[j-nsp] network engineering

Richard A Steenbergen ras at e-gerbil.net
Sat Feb 28 02:42:50 EST 2009


On Sat, Feb 28, 2009 at 12:21:26AM +0100, Matthias Gelbhardt wrote:
> Hi!
> 
> Sorry for bringing this up again, but something bothers me.
> 
> On several targets the traceroute or mtr is not going through clean,  
> whereas on my home dsl line it is. I thought about, that every target  
> where we have asymmetric routing is behaving like this, but if you  
> say, asymmetric routing is something completely normal, than the  
> reason, why the mtr is not going through clean, has to be something  
> different?

In your first example (I don't see any other working vs non-working
comparisons of the same path), the dropped hop is a RFC1918 address. In
all likelihood someone has a packet filter blocking the RFC1918 sourced
return packet from making it back to you, thus breaking your traceroute
on this hop. This is a common side effect of uRPF loose filtering, which
can also block public exchange points (which use IP blocks that are
typically not found in the global routing table), but it could just be
some paranoid person with an unnecessary hatred for RFC1918 packets.
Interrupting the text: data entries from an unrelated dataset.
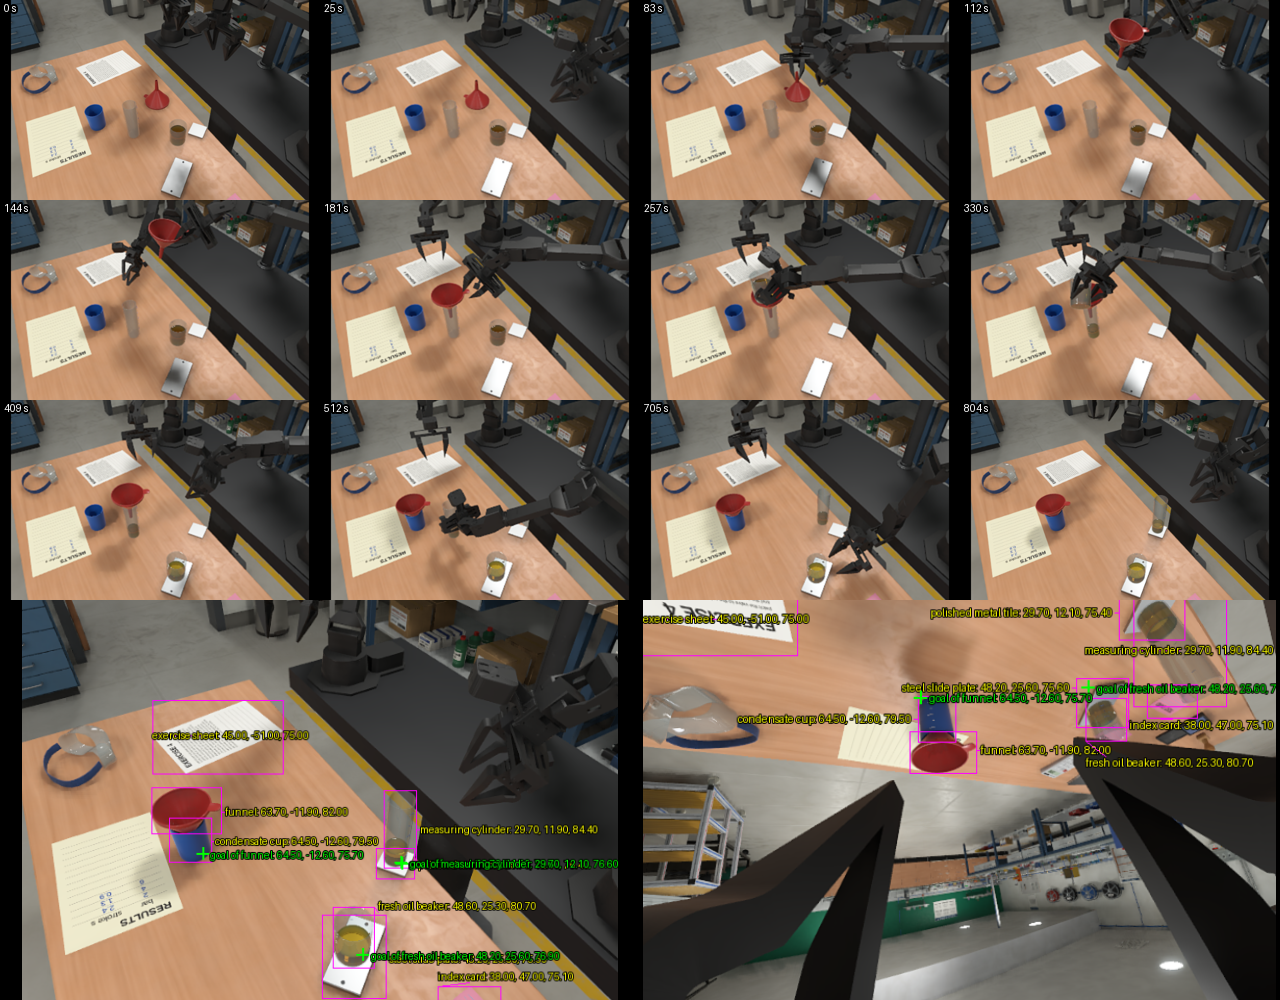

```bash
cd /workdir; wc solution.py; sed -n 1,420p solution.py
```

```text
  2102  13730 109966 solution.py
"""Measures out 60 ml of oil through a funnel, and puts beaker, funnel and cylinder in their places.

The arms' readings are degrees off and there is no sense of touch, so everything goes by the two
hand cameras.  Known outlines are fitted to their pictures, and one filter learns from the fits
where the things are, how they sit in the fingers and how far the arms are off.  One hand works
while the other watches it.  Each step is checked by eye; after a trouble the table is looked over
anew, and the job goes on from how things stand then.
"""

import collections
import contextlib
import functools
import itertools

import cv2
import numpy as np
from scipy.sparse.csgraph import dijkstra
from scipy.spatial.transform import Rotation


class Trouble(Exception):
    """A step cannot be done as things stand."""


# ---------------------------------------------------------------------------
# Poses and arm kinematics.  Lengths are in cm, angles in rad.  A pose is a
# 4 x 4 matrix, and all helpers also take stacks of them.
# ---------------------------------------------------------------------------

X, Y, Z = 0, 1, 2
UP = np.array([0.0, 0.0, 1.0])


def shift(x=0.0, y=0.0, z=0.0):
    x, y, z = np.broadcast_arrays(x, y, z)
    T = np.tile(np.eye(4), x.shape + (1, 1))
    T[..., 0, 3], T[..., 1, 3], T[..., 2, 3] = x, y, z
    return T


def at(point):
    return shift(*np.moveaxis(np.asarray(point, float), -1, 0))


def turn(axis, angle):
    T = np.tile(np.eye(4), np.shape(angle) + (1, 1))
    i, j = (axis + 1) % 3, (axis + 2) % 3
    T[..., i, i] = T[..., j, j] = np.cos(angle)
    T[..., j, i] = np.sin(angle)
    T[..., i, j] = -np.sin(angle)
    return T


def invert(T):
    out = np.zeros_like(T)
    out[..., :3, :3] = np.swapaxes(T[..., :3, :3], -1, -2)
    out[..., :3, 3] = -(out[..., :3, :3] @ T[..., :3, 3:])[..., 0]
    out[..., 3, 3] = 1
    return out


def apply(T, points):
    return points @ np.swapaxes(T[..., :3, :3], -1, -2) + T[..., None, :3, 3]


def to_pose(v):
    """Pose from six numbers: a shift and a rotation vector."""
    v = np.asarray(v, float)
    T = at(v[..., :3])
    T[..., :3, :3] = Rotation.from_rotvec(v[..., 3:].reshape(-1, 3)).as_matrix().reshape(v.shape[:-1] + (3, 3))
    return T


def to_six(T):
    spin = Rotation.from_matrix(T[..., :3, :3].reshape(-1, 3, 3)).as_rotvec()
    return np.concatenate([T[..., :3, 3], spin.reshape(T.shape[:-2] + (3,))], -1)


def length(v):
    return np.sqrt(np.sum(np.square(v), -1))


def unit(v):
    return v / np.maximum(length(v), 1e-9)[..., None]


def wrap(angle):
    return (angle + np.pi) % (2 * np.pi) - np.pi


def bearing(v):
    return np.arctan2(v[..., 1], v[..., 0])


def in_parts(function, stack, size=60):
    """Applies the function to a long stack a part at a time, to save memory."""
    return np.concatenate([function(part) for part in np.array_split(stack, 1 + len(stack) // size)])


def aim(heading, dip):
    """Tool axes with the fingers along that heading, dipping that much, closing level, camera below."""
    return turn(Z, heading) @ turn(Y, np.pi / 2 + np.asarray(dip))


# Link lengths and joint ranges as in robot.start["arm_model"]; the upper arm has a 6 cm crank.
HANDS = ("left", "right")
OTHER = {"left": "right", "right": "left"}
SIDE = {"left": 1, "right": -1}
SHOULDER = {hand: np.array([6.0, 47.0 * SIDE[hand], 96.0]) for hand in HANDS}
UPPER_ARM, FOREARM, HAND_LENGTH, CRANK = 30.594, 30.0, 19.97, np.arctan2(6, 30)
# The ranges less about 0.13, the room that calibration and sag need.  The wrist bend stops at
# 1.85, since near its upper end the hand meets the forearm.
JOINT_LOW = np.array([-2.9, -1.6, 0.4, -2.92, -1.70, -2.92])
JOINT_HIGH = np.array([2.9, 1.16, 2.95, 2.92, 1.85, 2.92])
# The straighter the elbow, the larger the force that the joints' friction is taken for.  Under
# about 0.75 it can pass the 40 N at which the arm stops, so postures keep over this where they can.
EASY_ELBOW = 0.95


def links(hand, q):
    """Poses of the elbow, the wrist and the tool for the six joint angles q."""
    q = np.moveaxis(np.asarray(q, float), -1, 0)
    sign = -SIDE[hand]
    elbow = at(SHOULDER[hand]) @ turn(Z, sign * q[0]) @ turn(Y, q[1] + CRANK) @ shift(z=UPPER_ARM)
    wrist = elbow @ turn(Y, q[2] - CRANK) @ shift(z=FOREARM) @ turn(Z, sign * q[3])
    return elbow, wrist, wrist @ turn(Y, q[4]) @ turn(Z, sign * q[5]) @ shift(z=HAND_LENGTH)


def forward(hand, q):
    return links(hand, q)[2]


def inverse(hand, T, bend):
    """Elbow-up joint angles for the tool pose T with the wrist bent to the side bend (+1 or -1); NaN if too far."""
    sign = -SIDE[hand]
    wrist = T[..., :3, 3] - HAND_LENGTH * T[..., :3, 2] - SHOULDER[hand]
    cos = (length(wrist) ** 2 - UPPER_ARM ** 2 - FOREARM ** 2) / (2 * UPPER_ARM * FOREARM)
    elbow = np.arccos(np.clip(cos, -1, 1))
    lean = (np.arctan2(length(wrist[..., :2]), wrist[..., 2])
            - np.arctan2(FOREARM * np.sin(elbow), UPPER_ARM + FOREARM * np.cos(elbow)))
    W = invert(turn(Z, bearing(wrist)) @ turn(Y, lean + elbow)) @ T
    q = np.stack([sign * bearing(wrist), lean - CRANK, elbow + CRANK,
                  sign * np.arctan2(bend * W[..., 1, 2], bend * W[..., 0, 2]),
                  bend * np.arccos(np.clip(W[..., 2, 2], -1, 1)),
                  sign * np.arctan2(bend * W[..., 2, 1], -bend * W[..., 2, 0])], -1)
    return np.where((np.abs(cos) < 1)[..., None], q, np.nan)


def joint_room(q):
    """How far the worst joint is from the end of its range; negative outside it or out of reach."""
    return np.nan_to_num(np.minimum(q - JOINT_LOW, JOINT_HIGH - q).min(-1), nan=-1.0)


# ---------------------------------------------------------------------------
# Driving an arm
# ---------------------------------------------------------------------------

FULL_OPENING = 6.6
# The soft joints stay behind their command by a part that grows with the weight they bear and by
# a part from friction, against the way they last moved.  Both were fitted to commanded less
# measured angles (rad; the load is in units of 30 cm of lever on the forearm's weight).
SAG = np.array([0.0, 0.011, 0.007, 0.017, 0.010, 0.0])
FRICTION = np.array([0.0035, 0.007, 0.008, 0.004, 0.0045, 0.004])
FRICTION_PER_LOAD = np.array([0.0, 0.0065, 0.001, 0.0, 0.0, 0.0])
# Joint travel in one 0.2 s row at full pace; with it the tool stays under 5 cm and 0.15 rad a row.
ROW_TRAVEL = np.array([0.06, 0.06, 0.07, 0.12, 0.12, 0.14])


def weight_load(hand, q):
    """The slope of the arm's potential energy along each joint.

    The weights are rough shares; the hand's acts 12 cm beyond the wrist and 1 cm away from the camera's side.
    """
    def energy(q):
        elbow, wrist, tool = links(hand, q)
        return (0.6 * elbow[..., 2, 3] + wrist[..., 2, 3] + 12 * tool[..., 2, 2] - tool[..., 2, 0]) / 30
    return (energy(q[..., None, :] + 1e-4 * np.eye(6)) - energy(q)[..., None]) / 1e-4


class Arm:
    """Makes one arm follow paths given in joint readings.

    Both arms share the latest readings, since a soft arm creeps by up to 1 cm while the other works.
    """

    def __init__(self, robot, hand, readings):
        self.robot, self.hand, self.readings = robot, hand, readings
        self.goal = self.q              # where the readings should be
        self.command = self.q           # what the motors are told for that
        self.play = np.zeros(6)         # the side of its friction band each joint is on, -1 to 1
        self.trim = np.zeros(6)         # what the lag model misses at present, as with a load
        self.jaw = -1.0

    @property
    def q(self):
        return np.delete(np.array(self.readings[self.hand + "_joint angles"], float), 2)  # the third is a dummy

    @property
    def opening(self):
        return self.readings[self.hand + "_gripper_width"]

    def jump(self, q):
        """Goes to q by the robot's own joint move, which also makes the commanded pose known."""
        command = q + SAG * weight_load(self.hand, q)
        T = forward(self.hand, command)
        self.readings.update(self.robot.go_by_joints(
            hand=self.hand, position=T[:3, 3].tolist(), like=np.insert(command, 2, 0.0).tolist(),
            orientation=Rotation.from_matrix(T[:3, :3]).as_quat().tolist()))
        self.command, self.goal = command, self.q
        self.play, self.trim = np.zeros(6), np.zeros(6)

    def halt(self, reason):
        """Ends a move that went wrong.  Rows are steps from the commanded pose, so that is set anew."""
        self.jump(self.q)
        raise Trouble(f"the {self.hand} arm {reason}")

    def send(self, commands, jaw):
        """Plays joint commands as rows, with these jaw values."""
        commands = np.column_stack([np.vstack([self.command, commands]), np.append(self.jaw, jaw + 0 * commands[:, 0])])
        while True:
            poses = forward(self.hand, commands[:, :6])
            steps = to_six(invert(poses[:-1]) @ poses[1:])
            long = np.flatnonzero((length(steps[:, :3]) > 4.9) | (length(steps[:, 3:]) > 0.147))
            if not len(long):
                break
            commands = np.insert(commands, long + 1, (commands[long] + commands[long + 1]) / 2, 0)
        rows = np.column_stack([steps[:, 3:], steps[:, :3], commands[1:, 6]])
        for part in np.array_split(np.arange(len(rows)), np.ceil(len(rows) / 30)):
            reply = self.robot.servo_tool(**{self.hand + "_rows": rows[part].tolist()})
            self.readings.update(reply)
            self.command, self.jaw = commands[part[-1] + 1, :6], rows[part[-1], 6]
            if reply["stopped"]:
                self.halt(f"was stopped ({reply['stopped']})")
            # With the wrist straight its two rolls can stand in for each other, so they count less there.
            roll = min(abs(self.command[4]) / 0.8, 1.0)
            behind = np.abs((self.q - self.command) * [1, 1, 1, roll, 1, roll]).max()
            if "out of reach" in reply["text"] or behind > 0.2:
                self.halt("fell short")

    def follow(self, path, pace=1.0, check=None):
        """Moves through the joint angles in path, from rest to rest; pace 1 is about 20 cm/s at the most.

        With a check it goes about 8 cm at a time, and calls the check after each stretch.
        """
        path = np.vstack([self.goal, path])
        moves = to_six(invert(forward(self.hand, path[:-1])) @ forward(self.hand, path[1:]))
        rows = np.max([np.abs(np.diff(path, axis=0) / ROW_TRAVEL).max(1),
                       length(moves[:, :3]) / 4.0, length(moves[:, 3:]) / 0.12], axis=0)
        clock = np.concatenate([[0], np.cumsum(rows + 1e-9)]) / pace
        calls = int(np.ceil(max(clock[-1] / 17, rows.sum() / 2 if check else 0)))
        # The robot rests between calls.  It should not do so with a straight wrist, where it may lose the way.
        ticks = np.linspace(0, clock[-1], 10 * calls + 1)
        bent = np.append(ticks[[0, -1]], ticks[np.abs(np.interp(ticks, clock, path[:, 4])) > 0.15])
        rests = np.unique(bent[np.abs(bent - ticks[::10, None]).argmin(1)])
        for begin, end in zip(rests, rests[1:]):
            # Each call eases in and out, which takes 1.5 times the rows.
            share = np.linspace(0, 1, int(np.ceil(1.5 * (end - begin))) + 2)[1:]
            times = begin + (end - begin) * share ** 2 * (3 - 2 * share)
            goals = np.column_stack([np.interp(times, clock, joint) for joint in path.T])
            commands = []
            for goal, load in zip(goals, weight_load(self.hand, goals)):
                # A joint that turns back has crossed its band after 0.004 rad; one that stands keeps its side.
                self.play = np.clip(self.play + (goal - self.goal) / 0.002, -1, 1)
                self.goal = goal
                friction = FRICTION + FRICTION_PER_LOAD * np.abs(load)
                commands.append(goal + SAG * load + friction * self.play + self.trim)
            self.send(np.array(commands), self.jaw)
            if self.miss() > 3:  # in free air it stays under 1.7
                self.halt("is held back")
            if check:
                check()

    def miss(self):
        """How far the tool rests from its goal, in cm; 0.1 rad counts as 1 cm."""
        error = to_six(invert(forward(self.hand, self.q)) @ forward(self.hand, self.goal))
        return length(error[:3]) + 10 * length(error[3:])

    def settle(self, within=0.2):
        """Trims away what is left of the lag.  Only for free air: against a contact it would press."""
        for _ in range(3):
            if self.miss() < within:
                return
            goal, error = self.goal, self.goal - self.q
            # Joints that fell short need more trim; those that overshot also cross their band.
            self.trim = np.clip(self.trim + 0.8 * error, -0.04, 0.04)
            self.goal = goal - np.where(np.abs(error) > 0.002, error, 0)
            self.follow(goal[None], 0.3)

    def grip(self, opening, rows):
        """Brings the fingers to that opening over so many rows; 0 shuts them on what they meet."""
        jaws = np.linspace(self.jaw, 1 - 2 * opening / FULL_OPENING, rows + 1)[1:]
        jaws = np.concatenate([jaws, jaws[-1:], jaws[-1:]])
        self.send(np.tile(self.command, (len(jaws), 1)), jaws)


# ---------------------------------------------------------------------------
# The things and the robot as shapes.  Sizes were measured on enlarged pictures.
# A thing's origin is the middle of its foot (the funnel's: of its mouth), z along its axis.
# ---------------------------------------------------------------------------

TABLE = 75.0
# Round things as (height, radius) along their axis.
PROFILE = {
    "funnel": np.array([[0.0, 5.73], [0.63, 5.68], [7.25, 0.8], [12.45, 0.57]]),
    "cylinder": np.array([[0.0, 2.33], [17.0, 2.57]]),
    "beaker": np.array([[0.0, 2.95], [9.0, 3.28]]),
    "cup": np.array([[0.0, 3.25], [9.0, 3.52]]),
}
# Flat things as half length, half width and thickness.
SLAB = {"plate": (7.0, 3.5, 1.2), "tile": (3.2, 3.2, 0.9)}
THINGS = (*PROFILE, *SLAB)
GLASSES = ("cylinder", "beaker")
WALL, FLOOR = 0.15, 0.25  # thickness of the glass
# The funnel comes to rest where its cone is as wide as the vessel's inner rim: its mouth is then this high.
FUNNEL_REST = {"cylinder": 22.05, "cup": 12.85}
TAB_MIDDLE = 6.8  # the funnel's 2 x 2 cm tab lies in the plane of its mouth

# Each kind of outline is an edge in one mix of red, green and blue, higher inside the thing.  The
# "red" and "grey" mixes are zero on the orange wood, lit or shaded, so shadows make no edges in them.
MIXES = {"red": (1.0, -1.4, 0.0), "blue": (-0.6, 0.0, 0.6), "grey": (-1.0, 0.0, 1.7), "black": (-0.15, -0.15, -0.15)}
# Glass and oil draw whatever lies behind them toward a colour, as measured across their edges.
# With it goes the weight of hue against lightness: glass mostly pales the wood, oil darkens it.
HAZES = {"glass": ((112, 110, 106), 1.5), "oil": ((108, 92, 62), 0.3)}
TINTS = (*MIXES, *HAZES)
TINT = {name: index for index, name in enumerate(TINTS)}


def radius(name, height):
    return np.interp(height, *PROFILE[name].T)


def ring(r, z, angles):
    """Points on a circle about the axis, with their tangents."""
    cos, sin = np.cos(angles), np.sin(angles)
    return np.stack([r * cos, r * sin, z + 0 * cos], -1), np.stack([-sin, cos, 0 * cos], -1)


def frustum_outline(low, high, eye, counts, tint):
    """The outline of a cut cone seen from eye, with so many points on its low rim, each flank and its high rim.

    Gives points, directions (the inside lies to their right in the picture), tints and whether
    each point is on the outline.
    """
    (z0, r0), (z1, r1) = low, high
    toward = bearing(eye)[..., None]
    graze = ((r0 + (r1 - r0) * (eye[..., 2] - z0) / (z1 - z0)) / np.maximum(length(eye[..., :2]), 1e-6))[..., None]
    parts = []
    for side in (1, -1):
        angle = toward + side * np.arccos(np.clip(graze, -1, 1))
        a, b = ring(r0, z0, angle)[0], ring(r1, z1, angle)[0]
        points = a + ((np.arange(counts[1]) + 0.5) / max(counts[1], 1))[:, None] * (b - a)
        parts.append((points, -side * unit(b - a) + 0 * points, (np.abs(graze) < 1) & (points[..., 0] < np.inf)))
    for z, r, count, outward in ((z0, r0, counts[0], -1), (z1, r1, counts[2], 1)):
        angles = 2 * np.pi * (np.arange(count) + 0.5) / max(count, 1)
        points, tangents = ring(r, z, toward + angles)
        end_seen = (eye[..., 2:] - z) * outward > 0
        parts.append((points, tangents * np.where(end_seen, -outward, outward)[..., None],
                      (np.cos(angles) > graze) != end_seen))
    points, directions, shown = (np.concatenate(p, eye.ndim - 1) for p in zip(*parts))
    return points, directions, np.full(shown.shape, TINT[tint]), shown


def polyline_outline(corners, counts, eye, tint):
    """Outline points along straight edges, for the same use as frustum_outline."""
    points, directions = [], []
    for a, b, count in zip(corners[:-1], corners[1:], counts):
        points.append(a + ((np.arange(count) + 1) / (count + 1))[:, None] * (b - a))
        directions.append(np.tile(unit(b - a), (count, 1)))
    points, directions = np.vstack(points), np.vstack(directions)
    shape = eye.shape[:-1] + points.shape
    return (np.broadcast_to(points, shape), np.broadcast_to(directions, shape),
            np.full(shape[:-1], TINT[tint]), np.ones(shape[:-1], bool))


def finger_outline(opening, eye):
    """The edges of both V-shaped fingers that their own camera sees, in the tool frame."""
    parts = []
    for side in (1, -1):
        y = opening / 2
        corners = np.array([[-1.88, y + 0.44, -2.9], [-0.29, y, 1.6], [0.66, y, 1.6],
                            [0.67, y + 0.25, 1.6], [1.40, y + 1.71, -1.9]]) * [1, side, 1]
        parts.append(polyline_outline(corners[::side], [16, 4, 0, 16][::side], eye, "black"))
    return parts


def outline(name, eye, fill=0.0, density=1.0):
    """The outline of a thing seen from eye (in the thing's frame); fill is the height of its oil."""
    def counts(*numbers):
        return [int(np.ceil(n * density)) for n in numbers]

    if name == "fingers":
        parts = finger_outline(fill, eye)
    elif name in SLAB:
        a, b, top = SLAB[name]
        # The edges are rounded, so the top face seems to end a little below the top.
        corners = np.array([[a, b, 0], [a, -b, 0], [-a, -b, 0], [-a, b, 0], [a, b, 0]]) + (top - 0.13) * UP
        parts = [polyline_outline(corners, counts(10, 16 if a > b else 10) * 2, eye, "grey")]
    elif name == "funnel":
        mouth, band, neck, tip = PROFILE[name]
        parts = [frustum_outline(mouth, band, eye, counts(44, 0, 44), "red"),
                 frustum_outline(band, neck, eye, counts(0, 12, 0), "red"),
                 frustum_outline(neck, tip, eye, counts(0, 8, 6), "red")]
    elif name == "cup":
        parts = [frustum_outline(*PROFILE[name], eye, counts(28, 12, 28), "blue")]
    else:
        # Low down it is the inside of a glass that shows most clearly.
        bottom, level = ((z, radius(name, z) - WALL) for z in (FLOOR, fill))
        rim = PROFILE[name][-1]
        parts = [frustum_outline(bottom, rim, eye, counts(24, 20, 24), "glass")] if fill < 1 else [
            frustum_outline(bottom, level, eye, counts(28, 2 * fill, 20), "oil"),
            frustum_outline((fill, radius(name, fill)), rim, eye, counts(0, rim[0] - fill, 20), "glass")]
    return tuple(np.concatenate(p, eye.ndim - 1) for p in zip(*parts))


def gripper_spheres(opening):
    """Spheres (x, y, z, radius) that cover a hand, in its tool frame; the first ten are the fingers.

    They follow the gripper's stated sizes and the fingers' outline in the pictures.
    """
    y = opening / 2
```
In
practice it is typically a better idea to rate limit these packets
rather than block them completely, so as not to disturb traceroute (and
thus incite people to send a lot of annoying emails about it).

-- 
Richard A Steenbergen <ras at e-gerbil.net>       http://www.e-gerbil.net/ras
GPG Key ID: 0xF8B12CBC (7535 7F59 8204 ED1F CC1C 53AF 4C41 5ECA F8B1 2CBC)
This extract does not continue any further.